Patrick Semansky, ASSOCIATED PRESS
Cardinal Timothy Dolan has called the church's U.S. bishops to repentance, saying they must renew themselves before they can effectively engage the world around them on issues important to the church.
His call for personal reform Monday came on the opening day of the United States Conference of Catholic Bishops' annual meeting in Baltimore and a week after an election where the church's hierarchy lost on same-sex marriage and several other fronts the church saw as violations of religious freedom.
But Dolan, president of the conference, didn't revisit the election year, during which the bishops aggressively spoke out against Obamacare's contraception mandate. Instead, he asked the bishops to renew themselves.
“The premier answer to the question ‘What’s wrong with the world?’ is not politics, the economy, secularism, sectarianism, globalization or global warming none of these, as significant as they are,” Dolan said, citing many of the issues that have become favorite targets of the hierarchy, according to Religion News Service.
Instead, Dolan said, quoting English writer and Catholic convert G.K. Chesterton, the answer is contained in two words: “I am.”
Much of Dolan's address focused on reviving the church's sacrament of penance, which he said has nearly disappeared since the Second Vatican Council called for its renewal 50 years ago.
"The work of our conference during the coming year includes reflections on re-embracing Friday as a particular day of penance, including the possible re-institution of abstinence on all Fridays of the year, not just during Lent. Our pastoral plan offers numerous resources for catechesis on the Sacrament of Penance, and the manifold graces that come to us from the frequent use of confession," Dolan said.
The archbishop of New York said he anticipates criticism of his remarks.
"I can hear it now: 'With all the controversies and urgent matters for the church, Dolan spoke of conversion of heart through the Sacrament of Penance. Can you believe it?'
"To which I reply, 'You better believe it!' First things first!"
Archbishop Carlo Maria Vigano, papal nuncio to the United States, echoed Cardinal Dolan's call for reconciliation, the Catholic News Service reported.
Noting that there have been some clergy who "out of weaknesses have brought great pain to others," Archbishop Vigano reminded the bishops, "We must continually undergo conversion ourselves so people have faith and confidence in us."
The RNS reported Dolan's remarks were "a striking change of tone from the assertive and even aggressive rhetoric that the hierarchy deployed during the campaign season."
The report cited activists after the election urging the church's hierarchy to change its tone and strategy moving forward.
"In light of Obama’s re-election, a change in tone and style would be both gracious and shrewd," stated an editorial in Commonweal, a liberal lay Catholic journal of opinion. "The bishops might even try modeling what a more civil political discourse should look like. As for the president, victory should bring magnanimity."
The bishops did review the results of the past elections, including three states that legalized same-sex marriage and another state where a ban on gay marriage was defeated.

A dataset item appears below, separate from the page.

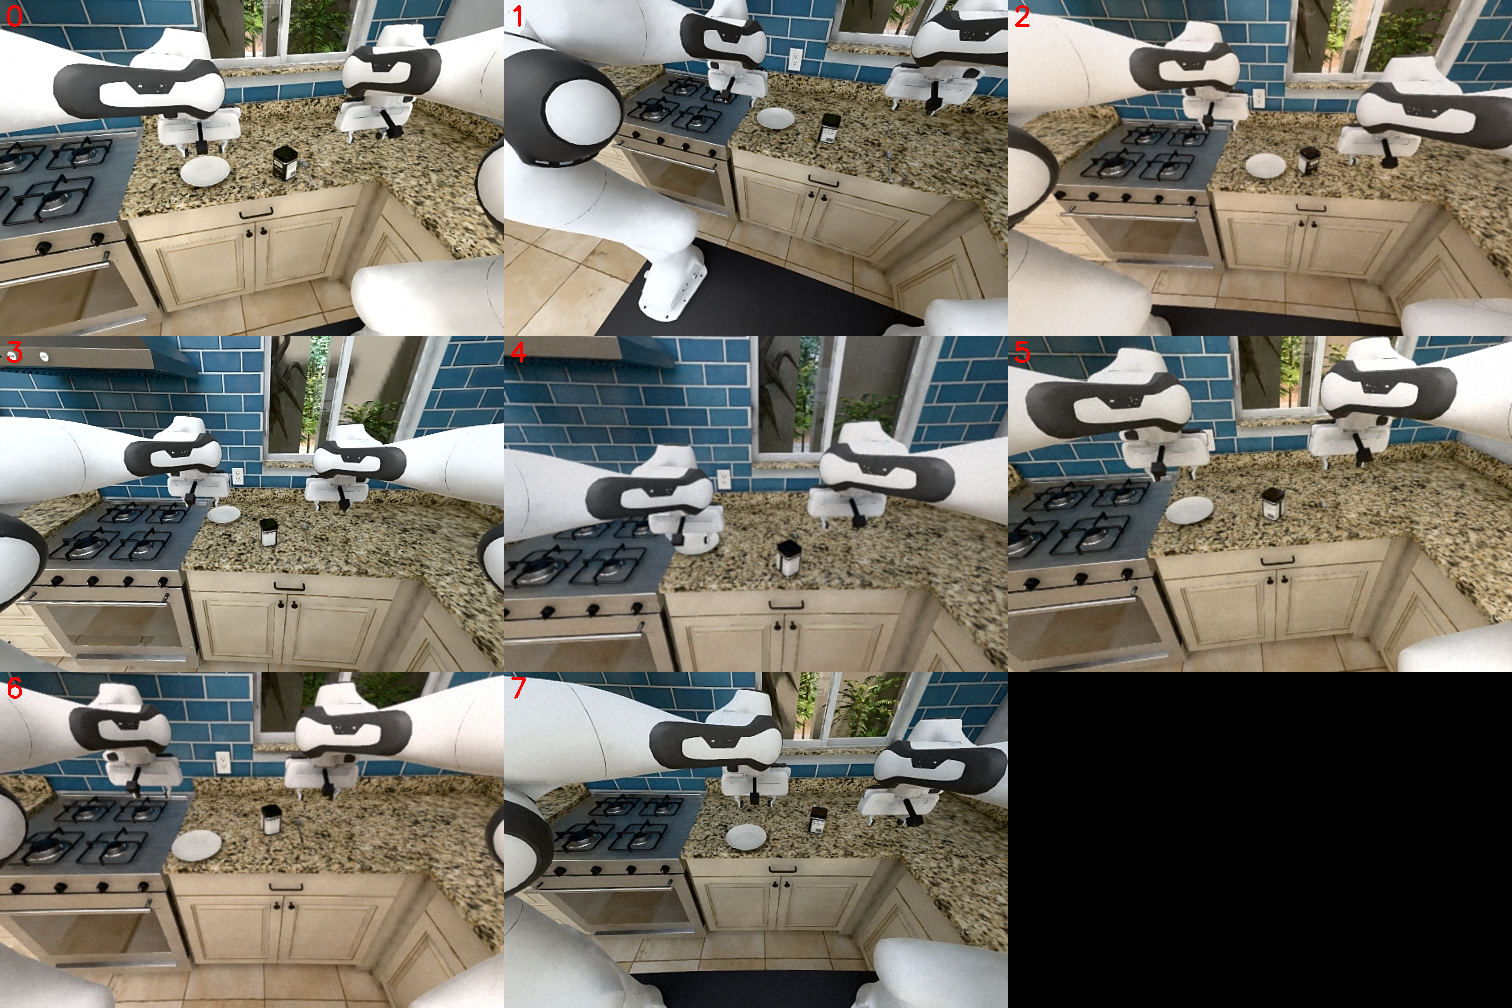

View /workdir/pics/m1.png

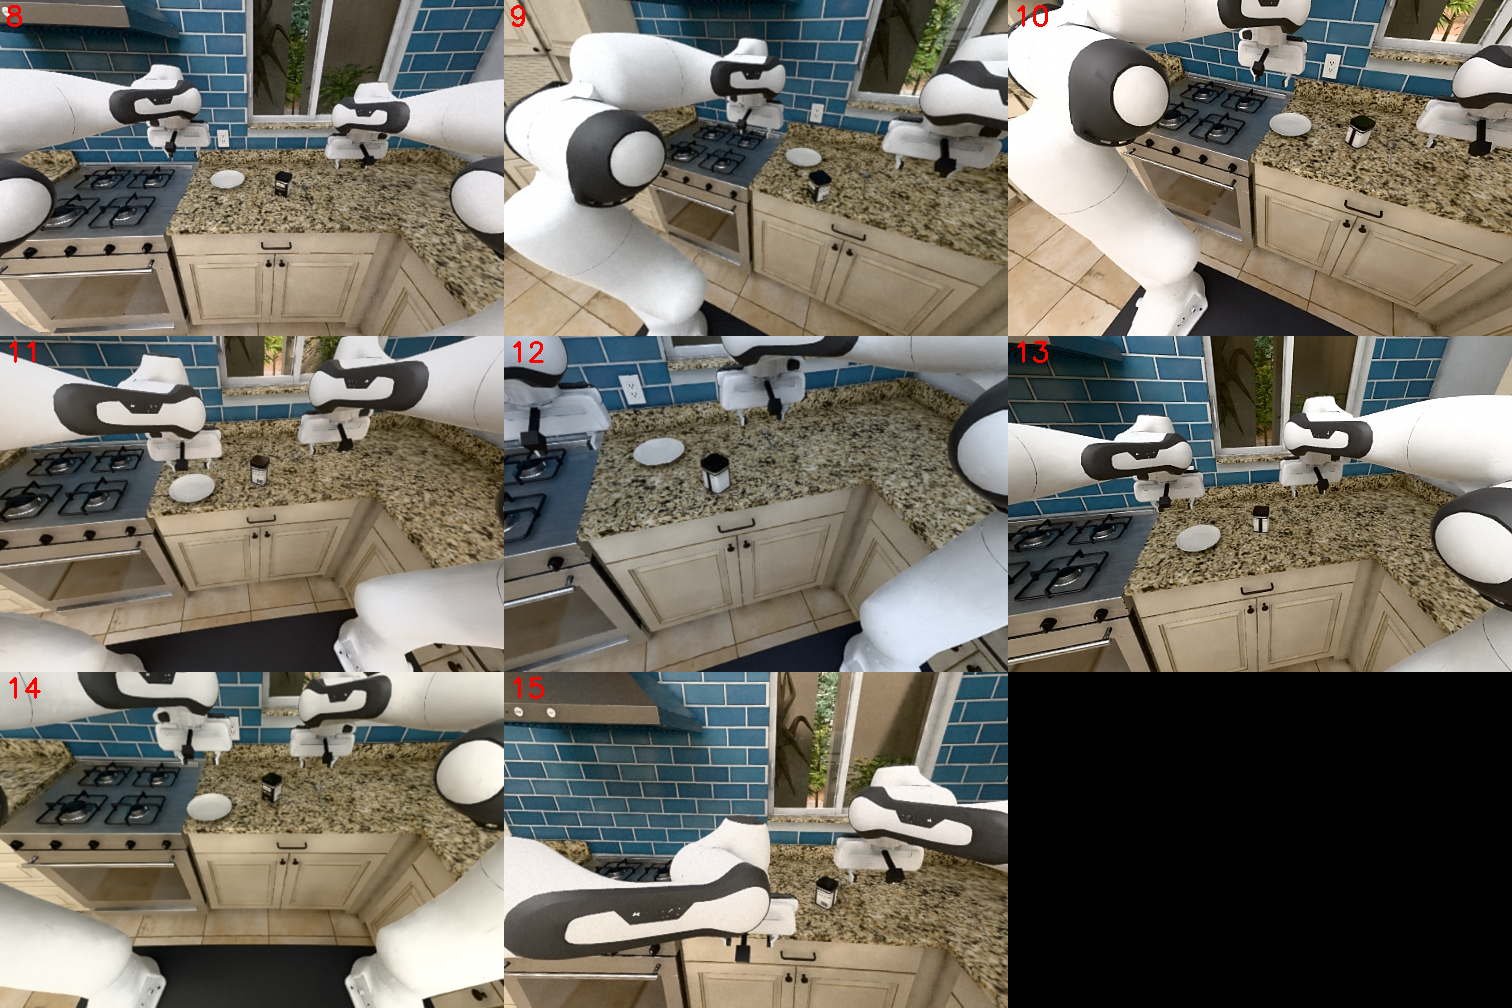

Archbishop Salvatore Cordileone of San Francisco warned that if the Supreme Court takes up California's ban on same-sex marriage and rules it unconstitutional, it will do to marriage and family laws in the United States what Roe v. Wade did to bans on abortion 40 years earlier, according to the Pittsburgh Post-Gazette.
He said many Catholics don't grasp the church's understanding of the nature of marriage.
"Marriage is not a matter of two consenting adults simply coming together for the state to ratify their romantic relationship. Rather, marriage is the only institution that unites a man and a woman to each other and to any children born of their union. It's child-centered, and its meaning is written in our nature," Cordileone said.
Archbishop William Lori of Baltimore said the church will continue its legal battle with the government over the Afordable Care Act's contraception mandate.
"The political landscape is the same, but so is our resolve to eliminate the HHS mandate," he said.